Line drawing function

From FreeCAD Documentation

This page shows how advanced functionality can easily be built in python. In this exercise, we will be building a new function that draws a line. This fuction can then be linked to a freecad command, and that command can be called by any element of the interface, like a menu item or a toolbar button.

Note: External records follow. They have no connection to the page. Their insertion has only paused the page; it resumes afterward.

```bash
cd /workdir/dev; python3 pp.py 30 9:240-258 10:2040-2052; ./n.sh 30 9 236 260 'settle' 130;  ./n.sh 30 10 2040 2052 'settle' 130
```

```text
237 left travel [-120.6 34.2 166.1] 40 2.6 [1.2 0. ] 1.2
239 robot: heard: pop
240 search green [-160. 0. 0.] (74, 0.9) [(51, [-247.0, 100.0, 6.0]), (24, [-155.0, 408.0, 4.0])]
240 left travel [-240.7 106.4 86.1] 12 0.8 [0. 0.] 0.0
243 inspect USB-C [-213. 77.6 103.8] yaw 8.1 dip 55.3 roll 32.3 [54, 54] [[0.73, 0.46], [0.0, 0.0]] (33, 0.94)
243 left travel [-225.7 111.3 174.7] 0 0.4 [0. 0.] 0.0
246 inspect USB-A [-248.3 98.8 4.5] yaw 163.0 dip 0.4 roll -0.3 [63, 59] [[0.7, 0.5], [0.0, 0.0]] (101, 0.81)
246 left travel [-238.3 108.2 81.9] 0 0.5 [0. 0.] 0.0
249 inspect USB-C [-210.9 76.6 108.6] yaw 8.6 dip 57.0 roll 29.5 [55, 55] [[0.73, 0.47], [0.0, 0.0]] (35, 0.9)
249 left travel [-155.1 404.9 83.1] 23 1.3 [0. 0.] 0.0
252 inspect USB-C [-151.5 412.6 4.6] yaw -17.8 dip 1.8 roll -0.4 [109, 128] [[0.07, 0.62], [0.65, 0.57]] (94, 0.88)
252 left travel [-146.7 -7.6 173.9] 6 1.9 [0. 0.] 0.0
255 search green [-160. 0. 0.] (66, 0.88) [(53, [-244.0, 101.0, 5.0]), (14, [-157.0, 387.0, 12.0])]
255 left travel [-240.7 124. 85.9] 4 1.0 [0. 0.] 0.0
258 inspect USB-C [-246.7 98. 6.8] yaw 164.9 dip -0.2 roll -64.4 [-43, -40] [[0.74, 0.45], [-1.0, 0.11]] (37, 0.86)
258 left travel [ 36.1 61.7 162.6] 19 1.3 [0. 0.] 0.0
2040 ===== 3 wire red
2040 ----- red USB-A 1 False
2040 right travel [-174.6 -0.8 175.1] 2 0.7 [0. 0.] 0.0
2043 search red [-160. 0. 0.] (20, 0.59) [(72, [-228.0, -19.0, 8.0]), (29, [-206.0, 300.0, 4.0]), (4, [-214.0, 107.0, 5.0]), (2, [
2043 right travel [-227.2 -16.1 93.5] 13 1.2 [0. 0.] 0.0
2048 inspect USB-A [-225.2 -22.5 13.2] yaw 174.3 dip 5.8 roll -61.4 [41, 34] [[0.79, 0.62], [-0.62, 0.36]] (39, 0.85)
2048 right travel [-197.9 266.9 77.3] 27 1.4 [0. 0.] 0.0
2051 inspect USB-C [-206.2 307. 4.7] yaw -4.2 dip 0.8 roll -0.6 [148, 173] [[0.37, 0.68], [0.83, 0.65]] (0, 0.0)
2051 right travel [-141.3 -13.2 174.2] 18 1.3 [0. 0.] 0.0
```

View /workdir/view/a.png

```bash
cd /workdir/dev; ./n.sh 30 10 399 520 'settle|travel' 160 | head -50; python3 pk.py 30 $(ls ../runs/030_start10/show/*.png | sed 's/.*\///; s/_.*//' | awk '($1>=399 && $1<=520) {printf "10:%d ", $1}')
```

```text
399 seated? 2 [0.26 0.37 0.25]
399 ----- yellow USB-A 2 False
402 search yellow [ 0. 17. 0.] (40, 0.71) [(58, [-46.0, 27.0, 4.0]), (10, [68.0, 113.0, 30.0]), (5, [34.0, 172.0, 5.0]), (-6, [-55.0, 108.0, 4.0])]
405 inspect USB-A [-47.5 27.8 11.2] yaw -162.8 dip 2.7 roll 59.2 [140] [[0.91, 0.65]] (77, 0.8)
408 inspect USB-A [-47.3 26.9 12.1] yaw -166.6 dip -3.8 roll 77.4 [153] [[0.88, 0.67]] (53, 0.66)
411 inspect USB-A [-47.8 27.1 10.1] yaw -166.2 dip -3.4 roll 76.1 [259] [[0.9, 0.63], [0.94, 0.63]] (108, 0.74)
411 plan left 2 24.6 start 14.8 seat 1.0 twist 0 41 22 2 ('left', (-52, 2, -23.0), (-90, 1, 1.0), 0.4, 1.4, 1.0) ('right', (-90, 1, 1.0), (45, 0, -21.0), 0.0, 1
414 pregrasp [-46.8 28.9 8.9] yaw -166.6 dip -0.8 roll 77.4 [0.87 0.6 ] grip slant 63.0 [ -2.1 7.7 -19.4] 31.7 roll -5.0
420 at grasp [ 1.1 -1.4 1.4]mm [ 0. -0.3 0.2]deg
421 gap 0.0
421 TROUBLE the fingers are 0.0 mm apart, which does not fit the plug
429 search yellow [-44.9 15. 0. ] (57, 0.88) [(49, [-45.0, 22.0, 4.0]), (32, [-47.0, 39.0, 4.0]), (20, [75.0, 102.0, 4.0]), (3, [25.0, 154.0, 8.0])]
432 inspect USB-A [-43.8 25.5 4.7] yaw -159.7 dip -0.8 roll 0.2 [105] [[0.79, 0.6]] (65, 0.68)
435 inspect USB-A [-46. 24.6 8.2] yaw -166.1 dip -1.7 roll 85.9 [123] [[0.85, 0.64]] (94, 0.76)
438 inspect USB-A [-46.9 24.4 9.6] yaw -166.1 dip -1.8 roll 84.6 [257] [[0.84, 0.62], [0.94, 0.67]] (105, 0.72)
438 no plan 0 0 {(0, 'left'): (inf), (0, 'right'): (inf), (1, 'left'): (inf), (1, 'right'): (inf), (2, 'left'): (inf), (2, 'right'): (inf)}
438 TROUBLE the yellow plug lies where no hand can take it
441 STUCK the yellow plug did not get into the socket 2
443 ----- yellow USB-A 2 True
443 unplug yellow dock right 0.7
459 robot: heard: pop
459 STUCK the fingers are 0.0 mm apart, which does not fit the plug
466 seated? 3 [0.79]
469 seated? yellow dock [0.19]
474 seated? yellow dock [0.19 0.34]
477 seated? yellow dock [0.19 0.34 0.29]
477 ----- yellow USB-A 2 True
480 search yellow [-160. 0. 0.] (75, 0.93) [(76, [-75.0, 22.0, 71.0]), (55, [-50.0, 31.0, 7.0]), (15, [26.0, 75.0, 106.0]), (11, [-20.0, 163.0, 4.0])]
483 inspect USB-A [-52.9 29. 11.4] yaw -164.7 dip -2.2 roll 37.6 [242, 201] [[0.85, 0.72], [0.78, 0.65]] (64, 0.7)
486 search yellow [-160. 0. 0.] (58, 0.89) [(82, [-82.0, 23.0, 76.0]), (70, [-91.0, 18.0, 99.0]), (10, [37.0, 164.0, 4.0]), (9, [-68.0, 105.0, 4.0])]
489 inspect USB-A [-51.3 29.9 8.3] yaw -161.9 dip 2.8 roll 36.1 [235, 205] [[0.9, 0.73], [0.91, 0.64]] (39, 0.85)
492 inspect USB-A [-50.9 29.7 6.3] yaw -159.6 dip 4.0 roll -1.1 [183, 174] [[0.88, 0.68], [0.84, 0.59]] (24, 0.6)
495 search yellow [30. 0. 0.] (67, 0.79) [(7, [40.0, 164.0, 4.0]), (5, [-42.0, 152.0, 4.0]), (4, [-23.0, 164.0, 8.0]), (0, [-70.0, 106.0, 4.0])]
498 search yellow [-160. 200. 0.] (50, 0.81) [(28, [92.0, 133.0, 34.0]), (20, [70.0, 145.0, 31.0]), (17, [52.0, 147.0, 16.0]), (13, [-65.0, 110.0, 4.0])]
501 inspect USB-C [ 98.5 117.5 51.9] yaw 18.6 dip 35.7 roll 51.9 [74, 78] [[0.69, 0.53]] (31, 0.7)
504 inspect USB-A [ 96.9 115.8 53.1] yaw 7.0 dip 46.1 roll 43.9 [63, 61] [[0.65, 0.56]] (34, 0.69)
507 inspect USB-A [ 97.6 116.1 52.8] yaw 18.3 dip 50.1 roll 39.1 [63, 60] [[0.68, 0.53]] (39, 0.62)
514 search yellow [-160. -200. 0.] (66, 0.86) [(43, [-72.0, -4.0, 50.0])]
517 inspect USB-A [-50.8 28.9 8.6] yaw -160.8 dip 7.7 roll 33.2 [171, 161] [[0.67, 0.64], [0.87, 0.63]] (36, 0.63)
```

This page is still under construction, the code below may not work at the moment...

The main script

First we will make a script containing all our functionality. We will make a getpoint function, then a line function that will, when executed, call two times the getpoint function, then draw the line. Here is our script:

import FreeCADGui, Part

def getpoint():

 "this function returns (x,y,z) coordinates from a mouse click"
 view = FreeCADGui.ActiveDocument.ActiveView
 point = None
 def getposition(info):
   down = (info["State"] == "DOWN")
   pos = info["Position"]
   if (down):
     point =  view.getPoint(pos[0],pos[1])
 callback = view.addEventCallback("SoMouseButtonEvent",getposition)
 while not (point):
   pass
 
 view.removeEventCallback(callback)
 return (point.x,point.y,point.z)


def line():

 "this function creates a line"
 x1,y1,z1 = getpoint()
 x2,y2,z2 = getpoint()
 newline = Part.makeLine((x1,y1,z1),(x2,y2,z2))
 Part.show(newline)

Explanation

import Part, FreeCADGui

In python, when you want to use functions from another module, you need to import it before. In our case, we will need functions from the Part module, for creating the line, and frm the Gui module (FreeCADGui), for manipulating the 3D view.

def getpoint():

Here we define our first function. It is a good habit, when creating functions and classes, to start them imediately with a string describing what the function does. When you will use this function from the freecad python interpreter, this string will appear as a tooltip.